Backstage at the Cavern Club after he first saw them, Brian says, “You were meh-velous”, leading to much mockery of his elegant airs. But his loyalty is real. When it looks like the Beatles can’t find a record label to sign them, he perseveres, and they land an audition at Parlophone, a label that specializes in comedy. There, they must win over the house producer, George Martin, played by Charley Palmer Rothwell, who resembles Martin so much – and so exquisitely mimics his meticulous brilliance and the Mona Lisa’s furtive gaze – that he elevates the film, and in a strange way. way, hurts a little. Rothwell reminds you, for a few minutes, what a biopic looks like when it lives up to the gold standard of authenticity. The rest of “Midas Man”…not so much. (Jay Leno as Ed Sullivan? We get the concept, but it still plays like…huh?)
That said, “Midas Man” is never less than watchable, and it captures something about Brian Epstein that is honest and affecting. His devotion to the Beatles, and to making them more legendary than Elvis, is so consuming that he seems like a man living his dream. But keeping his romantic life in the closet torments him. He has his connections (and doesn’t seem to harbor any guilt about his sexuality), but the intense intolerance of his society makes it nearly impossible for him to be with someone. And so the prison Brian finds himself in is one of spiritual isolation. He has no family of his own and desperately wants one. The Beatles are kind of like family, and so is the nice Cilla Black (Darci Shaw), one of his budding artists. But they cannot fill that void of loneliness. So when John, shocked by the controversy over his-Beatles-is-bigger-than-Jesus comment, tells Brian in 1966 that he wants to stop touring, it’s as if Brian is kicked off the train of his own existence.
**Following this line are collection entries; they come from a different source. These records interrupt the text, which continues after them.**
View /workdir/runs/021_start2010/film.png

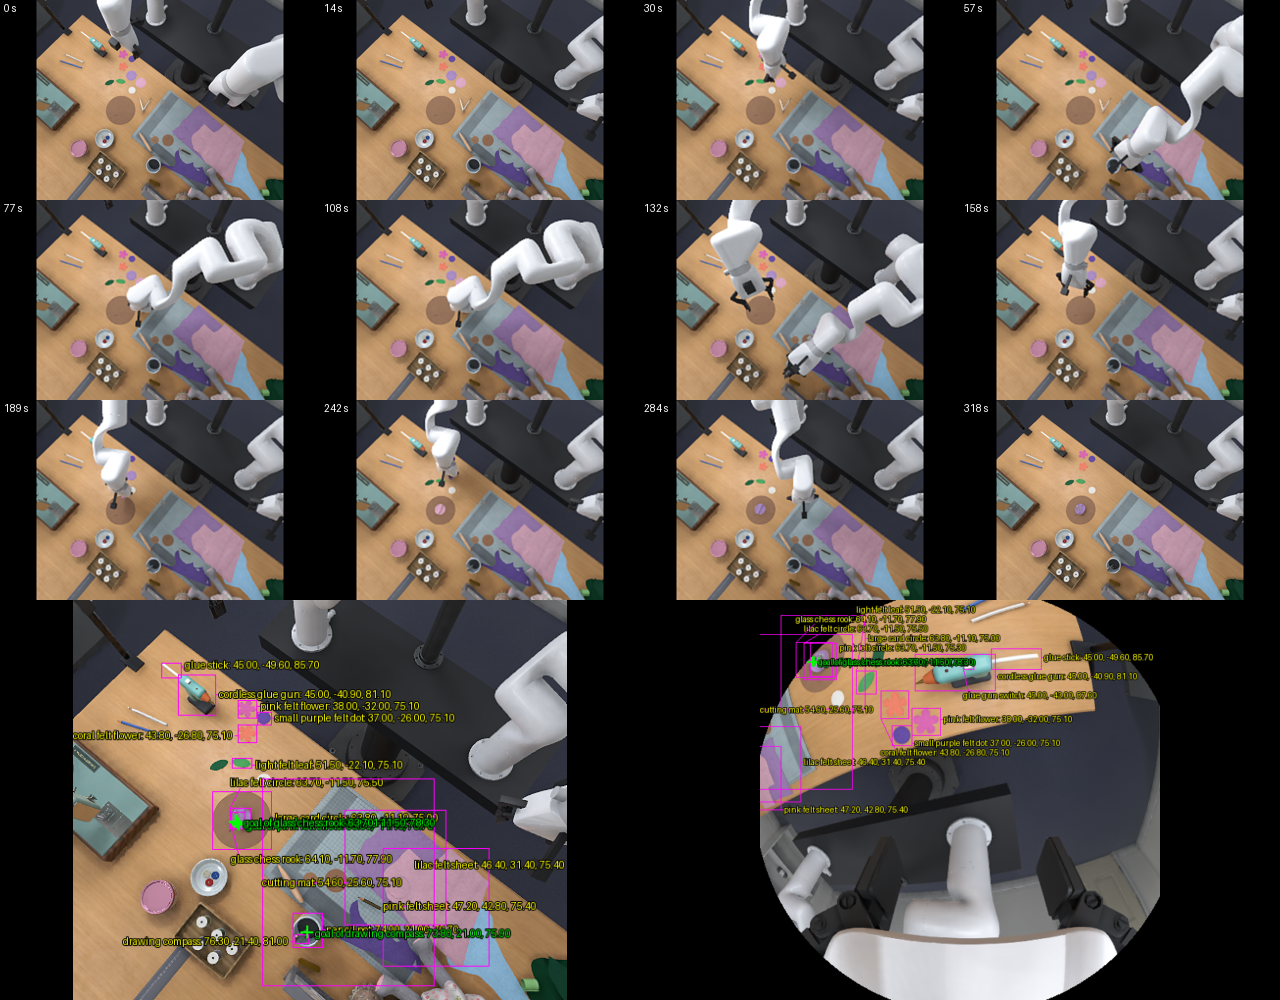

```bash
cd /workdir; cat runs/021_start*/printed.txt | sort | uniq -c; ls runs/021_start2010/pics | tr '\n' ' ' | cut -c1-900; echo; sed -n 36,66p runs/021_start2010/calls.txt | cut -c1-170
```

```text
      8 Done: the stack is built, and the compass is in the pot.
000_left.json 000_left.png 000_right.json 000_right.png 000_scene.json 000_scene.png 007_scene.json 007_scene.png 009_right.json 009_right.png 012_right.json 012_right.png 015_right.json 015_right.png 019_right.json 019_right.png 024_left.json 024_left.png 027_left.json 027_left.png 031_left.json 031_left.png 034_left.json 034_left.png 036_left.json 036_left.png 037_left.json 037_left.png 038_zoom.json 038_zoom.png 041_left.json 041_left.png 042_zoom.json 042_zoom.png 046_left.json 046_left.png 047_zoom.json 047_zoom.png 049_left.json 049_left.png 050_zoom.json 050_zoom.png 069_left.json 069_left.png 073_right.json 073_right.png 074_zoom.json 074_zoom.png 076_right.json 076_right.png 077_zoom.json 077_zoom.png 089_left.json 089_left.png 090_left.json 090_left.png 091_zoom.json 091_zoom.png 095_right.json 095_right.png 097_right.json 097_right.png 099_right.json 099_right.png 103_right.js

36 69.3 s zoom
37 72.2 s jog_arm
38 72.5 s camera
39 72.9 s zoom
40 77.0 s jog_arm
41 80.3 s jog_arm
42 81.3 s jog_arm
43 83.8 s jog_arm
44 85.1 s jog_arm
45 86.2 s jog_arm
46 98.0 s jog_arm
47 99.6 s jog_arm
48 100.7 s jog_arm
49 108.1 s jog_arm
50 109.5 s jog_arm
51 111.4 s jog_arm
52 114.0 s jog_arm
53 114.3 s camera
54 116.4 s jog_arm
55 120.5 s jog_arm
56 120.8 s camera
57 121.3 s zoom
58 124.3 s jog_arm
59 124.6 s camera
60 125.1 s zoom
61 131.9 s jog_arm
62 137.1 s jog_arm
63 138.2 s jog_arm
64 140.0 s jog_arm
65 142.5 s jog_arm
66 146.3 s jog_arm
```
“Midas Man” makes us feel for Brian. Still, the film is too sketchy about too much. It shows the outside of his actual London townhouse, but what about his hobbies? His taste in movies? Give us something beyond scenes that have that quality on the nose. In the last part of the film, we needed to see more of how Brian’s relationship with the Beatles developed. “Midas Man” suggests that once the group finished touring, they almost didn’t need Brian anymore; that was not the case.
And ultimately, the film doesn’t veer far enough to the dark side. Brian Epstein died on August 27, 1967 of an accidental drug overdose. He was 32 and sitting on top of the world. Still, he had huge doses of upper and lower parts in his system. This was one of those overdoses that had the absolute reverberation of a slow, unconscious descent into self-destruction. The “Midas Man” should not have settled things by leaving that chapter of his life a mystery. Brian Epstein deserves more than a watchable, useful, in too many ways run-down biopic. Let’s hope that one day (perhaps in Sam Mendes’ upcoming Beatles movies?) his behind-the-scenes genius, and highly civilized joy and torment, will be given their due.